'Do the fair thing'

State Senate allows defendants to challenge convictions based on junk science

By Peter Vieth
BridgeTower Media Newswires
RICHMOND, VA — After an impassioned plea from a man who spent 33 years in a Virginia prison for a killing he did not commit, a state Senate committee on Jan. 23 gave the go-ahead for a procedure to let defendants challenge convictions based on junk science.

Keith Harward, 62, told legislators it was now-discredited bite mark evidence that helped put him behind bars in 1983.

With a Netflix video crew recording the proceedings, Harward urged passage of Senate Bill 1066, a measure that would allow those claiming innocence to petition the state Court of Appeals, arguing that developments in science now clear them of what they were convicted.

“You have the opportunity today to show the citizens that you want to do the fair thing. That’s all it is – just being fair,” Harward said.


Actual innocence procedure

When a senator questioned whether the procedure for writs of actual innocence doesn’t already address the problem, Senate Courts Committee counsel Steven Benjamin said the actual innocence system does not apply for recent convictions. He spoke in support of the legislation offered by Sen. Bill Stanley, R-Moneta.

“The writ of actual innocence was effective for those who were convicted in the ’70s and the ’80s before forensic DNA was being used in the courtroom... It worked for the old cases, it doesn’t work for anything since about 1990,” Benjamin said.

Harward was cleared by DNA evidence in 2016.

The underlying problem is not a scientific one, Benjamin said.

“The problem is a legal problem, because the law in Virginia values precedent over advances in knowledge,” Benjamin said. “For example, the scientific community long knew that bite mark evidence was invalid, that microscopic hair comparison evidence was invalid. But the courts long ago held that these techniques were admissible. And so, valuing precedent, this evidence continues to be admitted, even today.

“This bill is necessary to address instances in which discredited, invalid, inaccurate science has been admitted and used to convict an innocent person,” Benjamin continued. “This bill is necessary,” he told the senators.


Judges object

But a committee of judges has concerns about procedure, according to a representative of the Supreme Court’s administrative office. She said the junk science bill would disrupt the current scheme whereby innocence claims based on non-biological evidence are heard at the Court of Appeals and biological writs are heard at the Supreme Court.
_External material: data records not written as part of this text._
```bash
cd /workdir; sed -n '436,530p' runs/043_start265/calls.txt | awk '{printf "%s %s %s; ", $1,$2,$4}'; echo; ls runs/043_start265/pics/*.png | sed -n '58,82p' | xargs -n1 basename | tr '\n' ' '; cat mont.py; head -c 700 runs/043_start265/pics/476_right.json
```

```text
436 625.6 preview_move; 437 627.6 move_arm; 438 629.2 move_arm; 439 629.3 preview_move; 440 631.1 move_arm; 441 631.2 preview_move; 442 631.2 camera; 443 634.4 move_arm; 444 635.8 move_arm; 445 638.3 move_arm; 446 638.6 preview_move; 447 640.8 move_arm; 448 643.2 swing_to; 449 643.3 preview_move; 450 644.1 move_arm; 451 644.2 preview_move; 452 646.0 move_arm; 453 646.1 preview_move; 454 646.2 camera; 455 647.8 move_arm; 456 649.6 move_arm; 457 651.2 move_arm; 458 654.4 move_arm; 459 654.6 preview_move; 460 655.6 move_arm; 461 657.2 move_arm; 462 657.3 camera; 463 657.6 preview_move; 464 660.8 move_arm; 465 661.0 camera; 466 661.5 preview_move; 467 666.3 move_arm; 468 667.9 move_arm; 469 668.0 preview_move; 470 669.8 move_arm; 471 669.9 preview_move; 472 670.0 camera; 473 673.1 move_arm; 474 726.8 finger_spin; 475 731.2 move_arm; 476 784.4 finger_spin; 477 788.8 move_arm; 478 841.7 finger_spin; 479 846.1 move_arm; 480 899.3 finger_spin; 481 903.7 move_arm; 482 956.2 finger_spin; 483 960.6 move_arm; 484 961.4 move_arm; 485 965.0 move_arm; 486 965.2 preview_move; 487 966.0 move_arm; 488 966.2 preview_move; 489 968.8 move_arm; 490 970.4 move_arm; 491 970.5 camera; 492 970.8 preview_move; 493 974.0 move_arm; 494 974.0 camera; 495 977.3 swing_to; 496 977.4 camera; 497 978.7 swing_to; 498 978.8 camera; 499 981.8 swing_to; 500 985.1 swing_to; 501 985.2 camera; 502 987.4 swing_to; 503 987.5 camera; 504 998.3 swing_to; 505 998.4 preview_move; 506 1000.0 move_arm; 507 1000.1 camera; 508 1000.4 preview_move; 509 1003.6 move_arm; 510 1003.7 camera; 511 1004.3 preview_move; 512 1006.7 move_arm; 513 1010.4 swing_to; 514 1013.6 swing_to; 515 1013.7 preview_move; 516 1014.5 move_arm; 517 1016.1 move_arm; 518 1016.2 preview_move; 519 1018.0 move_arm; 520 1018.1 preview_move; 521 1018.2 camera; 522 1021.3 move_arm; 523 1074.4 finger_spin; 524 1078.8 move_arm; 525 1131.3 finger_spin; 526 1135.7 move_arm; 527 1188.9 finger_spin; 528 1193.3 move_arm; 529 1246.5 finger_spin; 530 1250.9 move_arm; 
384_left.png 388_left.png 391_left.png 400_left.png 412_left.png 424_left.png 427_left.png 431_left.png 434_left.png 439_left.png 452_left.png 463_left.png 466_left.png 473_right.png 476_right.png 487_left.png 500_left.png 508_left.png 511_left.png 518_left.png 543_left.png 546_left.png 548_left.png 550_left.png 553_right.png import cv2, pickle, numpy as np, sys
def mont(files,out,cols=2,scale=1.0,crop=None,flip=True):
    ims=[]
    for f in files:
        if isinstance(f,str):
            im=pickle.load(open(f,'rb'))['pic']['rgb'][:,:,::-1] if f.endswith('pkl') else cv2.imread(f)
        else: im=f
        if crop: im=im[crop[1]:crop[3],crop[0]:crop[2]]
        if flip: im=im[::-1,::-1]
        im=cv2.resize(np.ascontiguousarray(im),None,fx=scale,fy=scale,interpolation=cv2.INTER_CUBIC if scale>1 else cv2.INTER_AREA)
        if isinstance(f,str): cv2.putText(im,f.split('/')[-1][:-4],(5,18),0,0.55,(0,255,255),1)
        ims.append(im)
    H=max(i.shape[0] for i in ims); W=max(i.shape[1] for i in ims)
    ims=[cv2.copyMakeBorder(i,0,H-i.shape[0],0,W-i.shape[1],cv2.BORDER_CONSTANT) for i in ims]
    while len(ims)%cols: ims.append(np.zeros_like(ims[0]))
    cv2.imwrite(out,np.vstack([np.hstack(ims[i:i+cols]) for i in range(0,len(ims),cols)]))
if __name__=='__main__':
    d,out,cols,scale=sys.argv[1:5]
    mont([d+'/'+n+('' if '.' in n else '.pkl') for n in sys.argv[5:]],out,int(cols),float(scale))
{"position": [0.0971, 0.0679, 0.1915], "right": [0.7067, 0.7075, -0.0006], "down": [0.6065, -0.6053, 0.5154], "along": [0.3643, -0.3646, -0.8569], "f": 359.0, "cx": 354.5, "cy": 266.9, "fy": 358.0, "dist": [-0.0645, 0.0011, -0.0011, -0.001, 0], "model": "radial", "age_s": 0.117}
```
The judges also had double jeopardy concerns, since the junk science bill would allow retrial at the commonwealth’s discretion. The court representative said her office would be willing to work with drafters of the legislation to deal with concerns.


No limit to petitions

Prosecutors raised issues as well.

Because science is always changing, the bill could allow an unending succession of petitions as new developments come to light, said Michael R. Doucette, executive director of the Virginia Association of Commonwealth’s Attorneys.
“It doesn’t say it has to be a significant or monumental change in science. It could be a minor change in science,” Doucette said. “And so there is literally no limit to the number of petitions that could be filed.”

The committee reported the bill, sending it to the Senate Finance Committee for evaluation of its fiscal impact and with direction for the drafters to work with the Supreme Court on procedure. The only “no” votes came from Sens. Mark D. Obenshain, R-Harrisonburg, and Thomas K. Norment Jr., R-Williamsburg.

A similar bill cleared the Senate but died in the House last year.

Under the bill, a petition to vacate a conviction must contain “specific facts indicating that relevant forensic scientific evidence was not available at the time of the petitioner’s conviction ... through the exercise of reasonable due diligence by the petitioner or that discredited forensic scientific evidence was presented at the petitioner’s conviction...”

The bill would apply only for defendants convicted on pleas of not guilty or an Alford plea. It has a sunset date of July 1, 2024. It would expire on that date unless re-enacted.

The Netflix video crew was recording the proceedings for a documentary series on wrongful convictions, according to a leader with the crew.